Para la búsqueda de hMPV, el ARN fue extraído a partir de 500 µl del aspirado, utilizando el reactivo comercial Trizol® y siguiendo las instrucciones del fabricante (Invitrogen Life Tech, Carlsbad, CA, USA). En el ensayo de transcripción reversa, en un primer paso se incubó el ARN a 65 °C durante 5 min, a fin de eliminar estructuras secundarias. Luego se agregaron 200 U de la enzima M-MLV (Promega, Madison, WI, USA); 100 pmol de primers arbitrarios; dNTPs 0,4 mM; Tris-HCl pH 8,3 50 mM; KCl 75 mM; MgCl₂ 3 mM y DTT 10 mM, en un volumen final de 25 µl, y se incubó a 37 °C durante 1 h.

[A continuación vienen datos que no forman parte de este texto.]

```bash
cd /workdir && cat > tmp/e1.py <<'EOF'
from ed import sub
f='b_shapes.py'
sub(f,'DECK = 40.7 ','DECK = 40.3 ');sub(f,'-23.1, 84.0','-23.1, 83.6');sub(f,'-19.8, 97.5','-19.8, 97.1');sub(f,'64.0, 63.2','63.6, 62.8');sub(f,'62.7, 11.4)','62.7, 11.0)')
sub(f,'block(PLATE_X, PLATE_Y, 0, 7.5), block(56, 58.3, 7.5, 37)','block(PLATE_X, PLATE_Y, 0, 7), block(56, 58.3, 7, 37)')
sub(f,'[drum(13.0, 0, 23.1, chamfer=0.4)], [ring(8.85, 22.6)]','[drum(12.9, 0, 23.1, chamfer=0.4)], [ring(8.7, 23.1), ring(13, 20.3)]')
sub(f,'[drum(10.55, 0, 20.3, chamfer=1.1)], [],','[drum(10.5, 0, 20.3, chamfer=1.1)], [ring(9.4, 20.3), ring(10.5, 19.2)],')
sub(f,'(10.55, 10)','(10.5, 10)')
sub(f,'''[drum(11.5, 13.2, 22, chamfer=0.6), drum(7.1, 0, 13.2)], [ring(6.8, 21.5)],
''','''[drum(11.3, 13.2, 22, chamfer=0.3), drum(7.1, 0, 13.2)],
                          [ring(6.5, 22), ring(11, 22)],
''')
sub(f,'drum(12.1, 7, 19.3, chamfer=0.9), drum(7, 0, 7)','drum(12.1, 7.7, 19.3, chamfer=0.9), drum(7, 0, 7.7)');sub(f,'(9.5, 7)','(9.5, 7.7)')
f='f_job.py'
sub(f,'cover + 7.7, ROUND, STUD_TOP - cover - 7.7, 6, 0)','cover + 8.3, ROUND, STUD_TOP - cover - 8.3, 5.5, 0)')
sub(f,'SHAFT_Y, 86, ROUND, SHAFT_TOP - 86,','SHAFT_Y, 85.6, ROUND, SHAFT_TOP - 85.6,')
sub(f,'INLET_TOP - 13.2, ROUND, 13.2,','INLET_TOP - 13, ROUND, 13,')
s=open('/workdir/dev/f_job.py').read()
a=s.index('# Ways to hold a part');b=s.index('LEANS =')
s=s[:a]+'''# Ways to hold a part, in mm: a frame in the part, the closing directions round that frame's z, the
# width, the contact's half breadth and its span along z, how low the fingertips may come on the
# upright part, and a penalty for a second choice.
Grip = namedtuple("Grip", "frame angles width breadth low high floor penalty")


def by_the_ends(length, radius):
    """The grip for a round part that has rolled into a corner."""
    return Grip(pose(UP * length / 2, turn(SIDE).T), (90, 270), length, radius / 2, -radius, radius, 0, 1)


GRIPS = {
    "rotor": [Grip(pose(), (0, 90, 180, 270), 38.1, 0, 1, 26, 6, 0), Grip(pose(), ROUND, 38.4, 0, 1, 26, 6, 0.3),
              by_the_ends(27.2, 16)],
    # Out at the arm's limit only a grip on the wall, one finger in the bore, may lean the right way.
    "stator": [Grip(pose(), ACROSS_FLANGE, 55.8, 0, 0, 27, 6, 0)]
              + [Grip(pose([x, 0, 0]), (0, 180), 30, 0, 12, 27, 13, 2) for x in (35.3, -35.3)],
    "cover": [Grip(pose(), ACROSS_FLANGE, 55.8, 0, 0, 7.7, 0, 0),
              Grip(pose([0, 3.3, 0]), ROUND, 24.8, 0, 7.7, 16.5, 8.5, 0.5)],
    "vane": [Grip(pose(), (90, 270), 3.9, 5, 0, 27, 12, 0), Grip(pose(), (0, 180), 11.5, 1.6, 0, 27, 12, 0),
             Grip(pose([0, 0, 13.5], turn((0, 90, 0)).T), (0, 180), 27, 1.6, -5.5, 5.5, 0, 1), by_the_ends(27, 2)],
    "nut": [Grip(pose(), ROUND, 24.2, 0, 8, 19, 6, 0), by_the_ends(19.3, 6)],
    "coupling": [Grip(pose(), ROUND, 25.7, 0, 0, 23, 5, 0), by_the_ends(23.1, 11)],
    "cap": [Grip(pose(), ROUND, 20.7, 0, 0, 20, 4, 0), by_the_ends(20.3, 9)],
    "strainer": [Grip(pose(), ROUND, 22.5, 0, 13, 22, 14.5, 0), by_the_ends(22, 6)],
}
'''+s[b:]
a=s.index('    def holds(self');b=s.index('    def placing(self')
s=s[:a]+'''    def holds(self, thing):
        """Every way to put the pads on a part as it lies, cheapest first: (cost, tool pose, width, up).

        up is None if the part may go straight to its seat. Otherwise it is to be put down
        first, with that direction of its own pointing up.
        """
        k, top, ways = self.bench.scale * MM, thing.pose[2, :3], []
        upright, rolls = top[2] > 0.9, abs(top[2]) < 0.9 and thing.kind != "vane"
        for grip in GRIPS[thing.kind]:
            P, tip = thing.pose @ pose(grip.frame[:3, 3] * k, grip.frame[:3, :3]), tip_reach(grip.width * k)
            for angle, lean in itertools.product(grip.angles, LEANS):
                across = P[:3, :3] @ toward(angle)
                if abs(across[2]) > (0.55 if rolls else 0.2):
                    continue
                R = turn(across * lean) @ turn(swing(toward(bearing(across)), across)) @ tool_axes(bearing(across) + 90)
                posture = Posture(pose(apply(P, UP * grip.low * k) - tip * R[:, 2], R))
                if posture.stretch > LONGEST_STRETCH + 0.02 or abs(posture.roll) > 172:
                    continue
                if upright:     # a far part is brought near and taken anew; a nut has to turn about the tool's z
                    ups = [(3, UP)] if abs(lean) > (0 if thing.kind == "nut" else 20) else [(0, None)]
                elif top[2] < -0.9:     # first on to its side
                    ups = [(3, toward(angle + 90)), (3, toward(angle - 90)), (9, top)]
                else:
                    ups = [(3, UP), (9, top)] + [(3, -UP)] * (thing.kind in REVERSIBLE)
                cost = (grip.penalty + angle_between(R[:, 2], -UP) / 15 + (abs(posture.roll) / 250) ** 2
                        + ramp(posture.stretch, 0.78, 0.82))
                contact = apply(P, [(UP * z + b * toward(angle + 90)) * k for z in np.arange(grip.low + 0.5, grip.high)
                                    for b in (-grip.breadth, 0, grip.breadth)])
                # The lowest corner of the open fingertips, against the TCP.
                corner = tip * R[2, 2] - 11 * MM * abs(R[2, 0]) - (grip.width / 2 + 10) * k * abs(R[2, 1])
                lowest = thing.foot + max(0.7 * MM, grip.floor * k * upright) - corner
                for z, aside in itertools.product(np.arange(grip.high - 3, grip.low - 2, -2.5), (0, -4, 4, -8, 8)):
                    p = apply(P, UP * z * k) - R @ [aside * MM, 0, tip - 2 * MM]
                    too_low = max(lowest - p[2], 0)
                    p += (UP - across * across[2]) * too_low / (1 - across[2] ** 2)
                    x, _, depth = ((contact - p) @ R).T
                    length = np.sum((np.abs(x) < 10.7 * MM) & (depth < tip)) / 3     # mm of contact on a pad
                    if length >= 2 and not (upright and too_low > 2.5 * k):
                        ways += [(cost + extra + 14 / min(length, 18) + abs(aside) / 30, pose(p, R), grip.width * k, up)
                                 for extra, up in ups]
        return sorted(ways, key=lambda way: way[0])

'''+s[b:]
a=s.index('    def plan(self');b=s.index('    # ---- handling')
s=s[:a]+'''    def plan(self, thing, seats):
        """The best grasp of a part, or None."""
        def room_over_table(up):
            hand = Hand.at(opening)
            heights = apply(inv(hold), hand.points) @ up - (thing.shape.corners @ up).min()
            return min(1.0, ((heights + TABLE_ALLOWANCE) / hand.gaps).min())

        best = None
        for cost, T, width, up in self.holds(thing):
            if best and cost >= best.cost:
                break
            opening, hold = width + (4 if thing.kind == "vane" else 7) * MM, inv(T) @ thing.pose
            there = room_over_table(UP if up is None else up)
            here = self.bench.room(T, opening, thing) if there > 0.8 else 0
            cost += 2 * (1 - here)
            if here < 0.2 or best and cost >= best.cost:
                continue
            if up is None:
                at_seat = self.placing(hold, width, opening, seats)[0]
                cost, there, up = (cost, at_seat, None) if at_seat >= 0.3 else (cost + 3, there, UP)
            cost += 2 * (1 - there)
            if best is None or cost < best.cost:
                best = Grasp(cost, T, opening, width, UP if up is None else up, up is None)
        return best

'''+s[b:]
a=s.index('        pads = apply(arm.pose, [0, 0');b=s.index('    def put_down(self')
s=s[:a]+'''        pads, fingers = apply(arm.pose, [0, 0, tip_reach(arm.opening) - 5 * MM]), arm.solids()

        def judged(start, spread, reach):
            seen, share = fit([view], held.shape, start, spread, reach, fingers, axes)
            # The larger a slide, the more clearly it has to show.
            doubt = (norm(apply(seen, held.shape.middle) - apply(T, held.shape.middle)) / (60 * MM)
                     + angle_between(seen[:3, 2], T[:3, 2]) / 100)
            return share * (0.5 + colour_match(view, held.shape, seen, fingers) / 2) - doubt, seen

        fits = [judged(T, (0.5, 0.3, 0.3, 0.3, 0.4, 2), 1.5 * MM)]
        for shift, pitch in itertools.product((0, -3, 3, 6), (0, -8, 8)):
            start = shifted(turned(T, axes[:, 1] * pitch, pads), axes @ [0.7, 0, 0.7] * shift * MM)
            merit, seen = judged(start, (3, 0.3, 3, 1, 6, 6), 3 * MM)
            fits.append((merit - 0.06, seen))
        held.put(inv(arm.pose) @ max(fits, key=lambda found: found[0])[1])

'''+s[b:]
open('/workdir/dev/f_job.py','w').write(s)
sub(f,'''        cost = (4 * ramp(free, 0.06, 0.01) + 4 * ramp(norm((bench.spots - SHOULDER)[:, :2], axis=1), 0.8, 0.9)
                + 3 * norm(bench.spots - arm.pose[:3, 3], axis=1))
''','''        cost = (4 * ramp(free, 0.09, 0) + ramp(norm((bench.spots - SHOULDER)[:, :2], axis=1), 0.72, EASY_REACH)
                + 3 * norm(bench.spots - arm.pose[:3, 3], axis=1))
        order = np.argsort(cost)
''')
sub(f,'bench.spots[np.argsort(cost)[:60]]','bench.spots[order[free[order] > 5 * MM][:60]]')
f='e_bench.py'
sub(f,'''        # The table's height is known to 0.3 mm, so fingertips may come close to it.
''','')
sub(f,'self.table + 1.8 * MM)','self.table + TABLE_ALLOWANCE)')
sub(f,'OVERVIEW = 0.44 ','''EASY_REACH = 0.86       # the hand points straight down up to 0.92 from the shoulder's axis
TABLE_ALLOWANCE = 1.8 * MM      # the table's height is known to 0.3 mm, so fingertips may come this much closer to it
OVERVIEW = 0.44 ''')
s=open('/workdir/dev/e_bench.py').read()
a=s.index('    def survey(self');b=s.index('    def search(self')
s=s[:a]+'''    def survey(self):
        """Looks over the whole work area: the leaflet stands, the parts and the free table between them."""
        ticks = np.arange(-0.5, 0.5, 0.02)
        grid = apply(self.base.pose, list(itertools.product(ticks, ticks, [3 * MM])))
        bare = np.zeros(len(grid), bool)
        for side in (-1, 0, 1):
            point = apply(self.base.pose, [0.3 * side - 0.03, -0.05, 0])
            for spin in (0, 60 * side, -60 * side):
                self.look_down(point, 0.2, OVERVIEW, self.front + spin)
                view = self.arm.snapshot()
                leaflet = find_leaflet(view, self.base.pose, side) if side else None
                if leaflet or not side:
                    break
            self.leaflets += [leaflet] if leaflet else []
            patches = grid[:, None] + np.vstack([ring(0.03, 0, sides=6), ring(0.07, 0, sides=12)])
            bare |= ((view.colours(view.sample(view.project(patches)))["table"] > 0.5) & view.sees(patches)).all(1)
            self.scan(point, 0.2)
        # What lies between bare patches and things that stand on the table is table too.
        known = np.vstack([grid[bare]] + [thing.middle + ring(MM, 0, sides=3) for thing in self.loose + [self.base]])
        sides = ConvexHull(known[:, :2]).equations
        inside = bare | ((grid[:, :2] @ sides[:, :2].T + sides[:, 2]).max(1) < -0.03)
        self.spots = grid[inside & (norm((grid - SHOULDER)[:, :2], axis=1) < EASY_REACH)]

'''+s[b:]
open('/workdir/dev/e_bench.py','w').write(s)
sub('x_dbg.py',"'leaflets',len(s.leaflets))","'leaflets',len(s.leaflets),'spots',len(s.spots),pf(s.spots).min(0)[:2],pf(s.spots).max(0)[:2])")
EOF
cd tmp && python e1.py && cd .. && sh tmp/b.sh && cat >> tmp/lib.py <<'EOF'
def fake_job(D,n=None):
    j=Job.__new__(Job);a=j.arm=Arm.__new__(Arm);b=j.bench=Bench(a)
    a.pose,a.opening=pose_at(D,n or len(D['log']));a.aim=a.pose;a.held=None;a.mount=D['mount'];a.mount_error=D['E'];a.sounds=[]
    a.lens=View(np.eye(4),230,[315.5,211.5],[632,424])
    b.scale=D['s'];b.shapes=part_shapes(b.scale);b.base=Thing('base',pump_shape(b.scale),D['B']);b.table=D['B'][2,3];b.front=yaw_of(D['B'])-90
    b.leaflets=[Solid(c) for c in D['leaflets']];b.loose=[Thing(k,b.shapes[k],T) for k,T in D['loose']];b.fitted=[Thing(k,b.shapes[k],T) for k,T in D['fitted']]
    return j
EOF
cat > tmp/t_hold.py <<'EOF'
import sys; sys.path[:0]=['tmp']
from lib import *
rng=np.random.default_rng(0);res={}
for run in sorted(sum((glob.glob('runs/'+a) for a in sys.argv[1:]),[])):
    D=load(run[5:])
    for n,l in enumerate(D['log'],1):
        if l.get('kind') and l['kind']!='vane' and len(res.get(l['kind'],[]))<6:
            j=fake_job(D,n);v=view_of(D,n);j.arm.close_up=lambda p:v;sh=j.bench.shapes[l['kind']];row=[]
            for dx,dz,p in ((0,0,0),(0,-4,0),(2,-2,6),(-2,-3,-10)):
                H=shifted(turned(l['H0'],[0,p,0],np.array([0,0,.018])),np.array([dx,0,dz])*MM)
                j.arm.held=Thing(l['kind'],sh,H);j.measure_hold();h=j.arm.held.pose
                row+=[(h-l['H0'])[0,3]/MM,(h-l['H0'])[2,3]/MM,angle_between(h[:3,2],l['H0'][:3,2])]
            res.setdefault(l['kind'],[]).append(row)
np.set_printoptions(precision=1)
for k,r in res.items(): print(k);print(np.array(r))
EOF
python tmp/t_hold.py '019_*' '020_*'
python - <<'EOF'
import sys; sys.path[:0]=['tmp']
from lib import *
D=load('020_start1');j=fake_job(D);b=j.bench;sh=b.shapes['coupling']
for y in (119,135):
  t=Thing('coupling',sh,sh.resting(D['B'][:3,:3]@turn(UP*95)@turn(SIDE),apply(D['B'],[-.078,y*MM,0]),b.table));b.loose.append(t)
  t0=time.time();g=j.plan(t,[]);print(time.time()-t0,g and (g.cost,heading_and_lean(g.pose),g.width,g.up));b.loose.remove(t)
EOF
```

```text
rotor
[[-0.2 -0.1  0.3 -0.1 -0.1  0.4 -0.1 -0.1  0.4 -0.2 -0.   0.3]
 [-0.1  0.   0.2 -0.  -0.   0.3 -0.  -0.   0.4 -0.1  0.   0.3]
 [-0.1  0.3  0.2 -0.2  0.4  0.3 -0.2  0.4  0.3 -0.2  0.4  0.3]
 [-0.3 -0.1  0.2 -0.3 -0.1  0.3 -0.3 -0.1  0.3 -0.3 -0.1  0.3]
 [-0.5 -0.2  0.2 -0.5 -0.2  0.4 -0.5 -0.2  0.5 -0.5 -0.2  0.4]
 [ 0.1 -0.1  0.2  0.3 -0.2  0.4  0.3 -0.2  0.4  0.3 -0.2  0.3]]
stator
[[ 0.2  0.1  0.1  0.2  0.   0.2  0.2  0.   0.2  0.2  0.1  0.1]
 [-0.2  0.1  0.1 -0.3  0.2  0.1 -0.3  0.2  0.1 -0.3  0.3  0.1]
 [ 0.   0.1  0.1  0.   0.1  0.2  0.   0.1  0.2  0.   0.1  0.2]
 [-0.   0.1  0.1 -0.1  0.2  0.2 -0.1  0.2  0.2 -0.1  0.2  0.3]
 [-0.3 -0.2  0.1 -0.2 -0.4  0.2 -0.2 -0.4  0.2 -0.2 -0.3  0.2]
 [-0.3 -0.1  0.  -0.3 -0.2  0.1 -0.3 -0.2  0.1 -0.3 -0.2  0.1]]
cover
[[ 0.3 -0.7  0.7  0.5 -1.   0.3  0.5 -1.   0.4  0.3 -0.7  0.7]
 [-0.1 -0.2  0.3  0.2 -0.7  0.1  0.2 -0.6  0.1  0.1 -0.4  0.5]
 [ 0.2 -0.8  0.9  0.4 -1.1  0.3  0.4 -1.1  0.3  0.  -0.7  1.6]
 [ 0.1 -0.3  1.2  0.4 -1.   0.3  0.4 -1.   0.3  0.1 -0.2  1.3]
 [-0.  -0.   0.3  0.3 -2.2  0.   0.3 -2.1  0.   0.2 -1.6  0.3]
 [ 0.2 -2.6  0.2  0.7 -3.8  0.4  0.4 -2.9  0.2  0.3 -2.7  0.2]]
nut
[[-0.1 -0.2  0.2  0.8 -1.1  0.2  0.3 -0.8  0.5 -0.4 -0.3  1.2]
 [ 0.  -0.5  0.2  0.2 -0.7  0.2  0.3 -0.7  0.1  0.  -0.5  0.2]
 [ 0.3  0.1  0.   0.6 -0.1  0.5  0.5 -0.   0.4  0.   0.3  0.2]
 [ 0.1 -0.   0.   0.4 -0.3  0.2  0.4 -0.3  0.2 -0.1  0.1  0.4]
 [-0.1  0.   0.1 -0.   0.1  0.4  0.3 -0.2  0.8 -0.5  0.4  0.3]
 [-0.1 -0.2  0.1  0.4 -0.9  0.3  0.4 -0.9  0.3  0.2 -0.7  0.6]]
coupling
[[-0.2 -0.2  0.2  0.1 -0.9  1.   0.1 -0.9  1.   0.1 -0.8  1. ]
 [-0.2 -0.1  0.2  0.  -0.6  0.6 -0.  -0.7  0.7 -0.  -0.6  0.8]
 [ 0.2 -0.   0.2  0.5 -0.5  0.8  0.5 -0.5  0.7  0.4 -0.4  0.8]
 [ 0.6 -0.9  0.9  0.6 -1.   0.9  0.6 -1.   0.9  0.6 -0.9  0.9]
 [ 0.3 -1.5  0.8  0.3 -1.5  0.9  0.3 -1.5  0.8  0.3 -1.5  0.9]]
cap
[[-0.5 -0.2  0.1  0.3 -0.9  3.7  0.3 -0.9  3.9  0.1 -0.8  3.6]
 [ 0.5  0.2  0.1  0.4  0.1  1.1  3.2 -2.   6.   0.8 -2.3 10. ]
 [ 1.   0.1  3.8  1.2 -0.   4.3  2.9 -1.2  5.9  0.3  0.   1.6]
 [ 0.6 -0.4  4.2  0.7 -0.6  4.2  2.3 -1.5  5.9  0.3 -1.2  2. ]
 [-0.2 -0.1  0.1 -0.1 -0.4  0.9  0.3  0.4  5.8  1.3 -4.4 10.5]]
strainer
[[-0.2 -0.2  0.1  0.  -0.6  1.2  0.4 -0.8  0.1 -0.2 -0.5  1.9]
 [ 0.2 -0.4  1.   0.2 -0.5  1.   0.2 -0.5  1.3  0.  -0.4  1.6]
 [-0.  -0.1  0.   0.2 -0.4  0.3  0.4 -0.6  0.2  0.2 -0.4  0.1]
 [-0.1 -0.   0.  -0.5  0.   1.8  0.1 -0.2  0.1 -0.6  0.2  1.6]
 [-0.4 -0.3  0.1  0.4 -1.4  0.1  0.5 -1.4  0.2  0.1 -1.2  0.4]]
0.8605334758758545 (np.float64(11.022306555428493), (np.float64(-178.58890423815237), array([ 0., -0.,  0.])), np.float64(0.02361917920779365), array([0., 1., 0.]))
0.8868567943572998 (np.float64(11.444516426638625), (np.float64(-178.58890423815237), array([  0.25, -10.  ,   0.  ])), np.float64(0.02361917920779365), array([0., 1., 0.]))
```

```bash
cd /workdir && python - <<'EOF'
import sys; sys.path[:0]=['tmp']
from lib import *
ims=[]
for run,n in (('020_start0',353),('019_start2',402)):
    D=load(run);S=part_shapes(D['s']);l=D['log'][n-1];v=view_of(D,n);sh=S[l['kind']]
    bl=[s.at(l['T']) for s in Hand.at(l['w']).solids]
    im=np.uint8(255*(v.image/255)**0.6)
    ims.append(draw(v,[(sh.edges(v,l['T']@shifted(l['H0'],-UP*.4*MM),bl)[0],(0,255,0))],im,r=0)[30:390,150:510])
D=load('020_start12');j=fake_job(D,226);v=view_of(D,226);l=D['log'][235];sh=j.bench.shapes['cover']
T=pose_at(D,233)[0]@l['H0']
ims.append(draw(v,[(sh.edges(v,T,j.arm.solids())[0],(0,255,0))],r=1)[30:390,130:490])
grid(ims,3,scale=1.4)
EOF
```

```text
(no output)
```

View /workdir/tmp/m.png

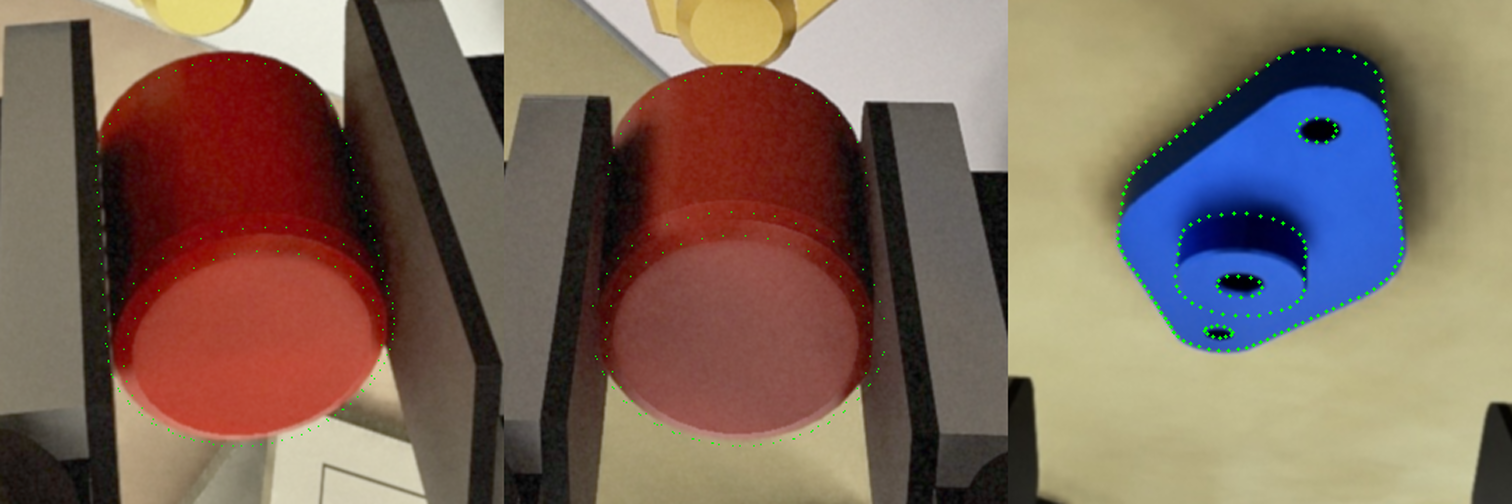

Finalizada esta incubación, las muestras fueron sometidas a 95 °C a fin de inactivar la enzima transcriptasa reversa.
Luego, para realizar la amplificación de los segmentos correspondientes a los genes N y F del hMPV, se trabajó con un volumen final de 25 µl y se utilizaron reactivos comerciales. La reacción se llevó a cabo en un medio que contenía buffer termofílico (Tris-HCl pH 9,0 10 mM, NaCl 50 mM y Tritón X-100); mezcla de dNTPs a una concentración equimolecular de 0,1 mM; MgCl2 en una concentración de 2 mM; 0,5 U de GoTaq® ADN polimerasa (Promega, Madison, WI, USA); 0,4 µM de cada uno de los primers y 2,5 µl de ADNc.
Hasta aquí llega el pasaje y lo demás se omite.